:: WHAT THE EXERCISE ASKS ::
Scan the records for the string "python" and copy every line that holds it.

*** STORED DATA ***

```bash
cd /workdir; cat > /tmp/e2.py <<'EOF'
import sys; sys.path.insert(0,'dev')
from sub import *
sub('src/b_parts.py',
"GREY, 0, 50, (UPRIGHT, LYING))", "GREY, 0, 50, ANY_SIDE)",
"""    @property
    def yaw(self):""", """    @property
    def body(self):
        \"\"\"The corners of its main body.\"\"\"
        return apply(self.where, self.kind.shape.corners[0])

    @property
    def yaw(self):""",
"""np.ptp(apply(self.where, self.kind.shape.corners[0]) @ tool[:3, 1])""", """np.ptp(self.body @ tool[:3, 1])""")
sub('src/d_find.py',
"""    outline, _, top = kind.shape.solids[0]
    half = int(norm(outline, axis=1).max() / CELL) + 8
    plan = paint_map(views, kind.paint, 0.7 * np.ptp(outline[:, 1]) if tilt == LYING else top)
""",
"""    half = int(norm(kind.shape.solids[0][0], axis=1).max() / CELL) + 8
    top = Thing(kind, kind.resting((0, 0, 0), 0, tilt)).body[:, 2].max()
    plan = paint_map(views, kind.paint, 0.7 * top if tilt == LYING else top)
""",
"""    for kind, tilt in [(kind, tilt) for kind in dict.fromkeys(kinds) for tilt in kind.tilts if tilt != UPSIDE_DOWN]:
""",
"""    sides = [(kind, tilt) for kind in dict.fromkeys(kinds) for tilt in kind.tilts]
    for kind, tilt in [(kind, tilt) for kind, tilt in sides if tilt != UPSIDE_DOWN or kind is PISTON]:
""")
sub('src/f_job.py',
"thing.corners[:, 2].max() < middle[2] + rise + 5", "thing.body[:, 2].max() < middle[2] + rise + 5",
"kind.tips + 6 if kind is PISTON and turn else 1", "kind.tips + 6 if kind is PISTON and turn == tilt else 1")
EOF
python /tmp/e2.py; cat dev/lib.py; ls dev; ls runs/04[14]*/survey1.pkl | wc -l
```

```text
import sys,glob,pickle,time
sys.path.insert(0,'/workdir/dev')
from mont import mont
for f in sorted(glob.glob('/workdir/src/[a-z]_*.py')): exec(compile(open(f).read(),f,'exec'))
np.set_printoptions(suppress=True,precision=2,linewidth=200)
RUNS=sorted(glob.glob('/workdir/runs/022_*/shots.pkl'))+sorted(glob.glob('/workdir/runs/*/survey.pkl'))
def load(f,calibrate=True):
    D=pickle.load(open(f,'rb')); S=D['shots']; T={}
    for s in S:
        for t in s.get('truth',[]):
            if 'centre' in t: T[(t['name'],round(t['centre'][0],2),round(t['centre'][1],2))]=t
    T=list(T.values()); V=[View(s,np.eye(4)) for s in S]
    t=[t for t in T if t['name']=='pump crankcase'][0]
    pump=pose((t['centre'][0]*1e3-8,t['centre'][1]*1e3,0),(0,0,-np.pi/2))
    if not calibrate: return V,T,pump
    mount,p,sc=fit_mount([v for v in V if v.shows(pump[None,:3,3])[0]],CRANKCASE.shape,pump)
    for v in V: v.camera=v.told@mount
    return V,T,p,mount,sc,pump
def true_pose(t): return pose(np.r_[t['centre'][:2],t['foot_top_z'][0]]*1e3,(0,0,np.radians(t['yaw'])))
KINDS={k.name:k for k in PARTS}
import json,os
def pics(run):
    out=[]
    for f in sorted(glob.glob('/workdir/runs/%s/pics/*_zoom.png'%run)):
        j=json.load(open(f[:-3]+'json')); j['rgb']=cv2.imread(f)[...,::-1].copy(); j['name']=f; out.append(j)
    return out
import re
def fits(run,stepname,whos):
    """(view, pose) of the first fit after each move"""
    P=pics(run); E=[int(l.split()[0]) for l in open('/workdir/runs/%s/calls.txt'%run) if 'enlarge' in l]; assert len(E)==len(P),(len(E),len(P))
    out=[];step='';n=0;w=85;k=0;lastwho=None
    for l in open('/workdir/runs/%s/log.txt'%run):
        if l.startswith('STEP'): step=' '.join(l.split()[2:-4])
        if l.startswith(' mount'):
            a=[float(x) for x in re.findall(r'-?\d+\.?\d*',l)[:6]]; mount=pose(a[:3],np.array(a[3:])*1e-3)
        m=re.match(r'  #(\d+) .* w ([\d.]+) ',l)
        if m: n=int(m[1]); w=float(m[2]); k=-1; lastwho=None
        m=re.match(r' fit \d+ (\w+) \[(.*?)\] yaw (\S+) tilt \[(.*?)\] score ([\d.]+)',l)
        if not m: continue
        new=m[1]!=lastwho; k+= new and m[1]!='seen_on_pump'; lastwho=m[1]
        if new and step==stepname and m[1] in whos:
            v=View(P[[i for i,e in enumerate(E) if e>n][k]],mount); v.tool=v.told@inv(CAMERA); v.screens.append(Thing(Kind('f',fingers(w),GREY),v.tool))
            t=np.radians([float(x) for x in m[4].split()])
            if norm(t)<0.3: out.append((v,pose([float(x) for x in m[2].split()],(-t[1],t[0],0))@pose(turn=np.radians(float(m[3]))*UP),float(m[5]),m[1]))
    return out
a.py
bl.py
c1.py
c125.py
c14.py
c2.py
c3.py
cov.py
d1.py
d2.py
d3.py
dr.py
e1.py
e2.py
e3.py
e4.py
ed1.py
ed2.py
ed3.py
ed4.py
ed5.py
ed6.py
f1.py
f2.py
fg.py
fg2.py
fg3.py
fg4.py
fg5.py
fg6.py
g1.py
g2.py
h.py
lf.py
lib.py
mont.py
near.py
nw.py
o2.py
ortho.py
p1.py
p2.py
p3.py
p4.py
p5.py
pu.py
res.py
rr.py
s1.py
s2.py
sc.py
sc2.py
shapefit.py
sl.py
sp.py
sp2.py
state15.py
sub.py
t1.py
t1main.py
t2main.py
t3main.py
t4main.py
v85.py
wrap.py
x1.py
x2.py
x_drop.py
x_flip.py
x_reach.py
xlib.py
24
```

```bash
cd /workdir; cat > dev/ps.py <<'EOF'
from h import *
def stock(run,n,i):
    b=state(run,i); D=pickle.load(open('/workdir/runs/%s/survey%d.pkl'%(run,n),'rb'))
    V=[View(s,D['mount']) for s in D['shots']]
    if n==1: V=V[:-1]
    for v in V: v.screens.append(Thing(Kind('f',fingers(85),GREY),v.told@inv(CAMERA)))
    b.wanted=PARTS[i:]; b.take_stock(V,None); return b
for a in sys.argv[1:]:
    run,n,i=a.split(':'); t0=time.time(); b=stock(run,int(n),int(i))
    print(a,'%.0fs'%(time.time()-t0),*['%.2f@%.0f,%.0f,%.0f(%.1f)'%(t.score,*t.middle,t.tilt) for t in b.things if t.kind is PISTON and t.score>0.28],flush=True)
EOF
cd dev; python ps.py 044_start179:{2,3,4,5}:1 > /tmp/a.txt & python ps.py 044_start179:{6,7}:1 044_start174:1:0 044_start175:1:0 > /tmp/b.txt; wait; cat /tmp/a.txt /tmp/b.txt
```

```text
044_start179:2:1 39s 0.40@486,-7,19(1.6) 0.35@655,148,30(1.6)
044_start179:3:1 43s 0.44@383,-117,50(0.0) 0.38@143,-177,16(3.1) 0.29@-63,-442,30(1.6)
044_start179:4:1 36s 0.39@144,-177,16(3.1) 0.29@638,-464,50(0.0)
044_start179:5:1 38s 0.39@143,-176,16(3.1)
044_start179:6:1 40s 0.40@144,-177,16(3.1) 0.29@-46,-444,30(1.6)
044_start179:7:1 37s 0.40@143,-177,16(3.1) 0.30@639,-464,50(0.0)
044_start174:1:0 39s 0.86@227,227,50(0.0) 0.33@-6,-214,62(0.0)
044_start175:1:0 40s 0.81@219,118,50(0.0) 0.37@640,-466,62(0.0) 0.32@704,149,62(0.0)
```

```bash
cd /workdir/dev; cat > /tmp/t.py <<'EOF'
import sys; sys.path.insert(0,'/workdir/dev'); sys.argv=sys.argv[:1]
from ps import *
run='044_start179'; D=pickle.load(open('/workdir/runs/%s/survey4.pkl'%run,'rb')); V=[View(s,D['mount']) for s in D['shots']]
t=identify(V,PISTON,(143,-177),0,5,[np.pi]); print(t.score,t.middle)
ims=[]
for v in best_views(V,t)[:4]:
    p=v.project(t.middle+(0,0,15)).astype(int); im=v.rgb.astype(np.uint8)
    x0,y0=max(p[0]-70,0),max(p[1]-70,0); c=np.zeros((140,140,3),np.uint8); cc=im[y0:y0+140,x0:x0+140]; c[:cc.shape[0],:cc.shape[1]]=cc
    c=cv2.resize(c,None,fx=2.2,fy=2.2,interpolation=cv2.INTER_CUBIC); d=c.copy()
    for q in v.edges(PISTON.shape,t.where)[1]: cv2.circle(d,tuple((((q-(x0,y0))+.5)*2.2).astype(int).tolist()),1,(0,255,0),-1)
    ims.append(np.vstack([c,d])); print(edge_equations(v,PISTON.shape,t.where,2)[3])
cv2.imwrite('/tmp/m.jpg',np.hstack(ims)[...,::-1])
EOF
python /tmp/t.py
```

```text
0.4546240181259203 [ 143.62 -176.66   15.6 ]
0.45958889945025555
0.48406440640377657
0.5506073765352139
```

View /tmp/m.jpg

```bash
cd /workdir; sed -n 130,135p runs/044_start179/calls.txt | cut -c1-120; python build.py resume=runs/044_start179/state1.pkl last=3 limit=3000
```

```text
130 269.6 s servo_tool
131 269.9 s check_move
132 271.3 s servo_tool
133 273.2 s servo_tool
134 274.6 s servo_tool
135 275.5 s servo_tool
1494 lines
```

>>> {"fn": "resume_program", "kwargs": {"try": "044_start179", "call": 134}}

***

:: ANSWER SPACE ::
python /tmp/e2.py; cat dev/lib.py; ls dev; ls runs/04[14]*/survey1.pkl | wc -l
cd dev; python ps.py 044_start179:{2,3,4,5}:1 > /tmp/a.txt & python ps.py 044_start179:{6,7}:1 044_start174:1:0 044_start175:1:0 > /tmp/b.txt; wait; cat /tmp/a.txt /tmp/b.txt
python /tmp/t.py
cd /workdir; sed -n 130,135p runs/044_start179/calls.txt | cut -c1-120; python build.py resume=runs/044_start179/state1.pkl last=3 limit=3000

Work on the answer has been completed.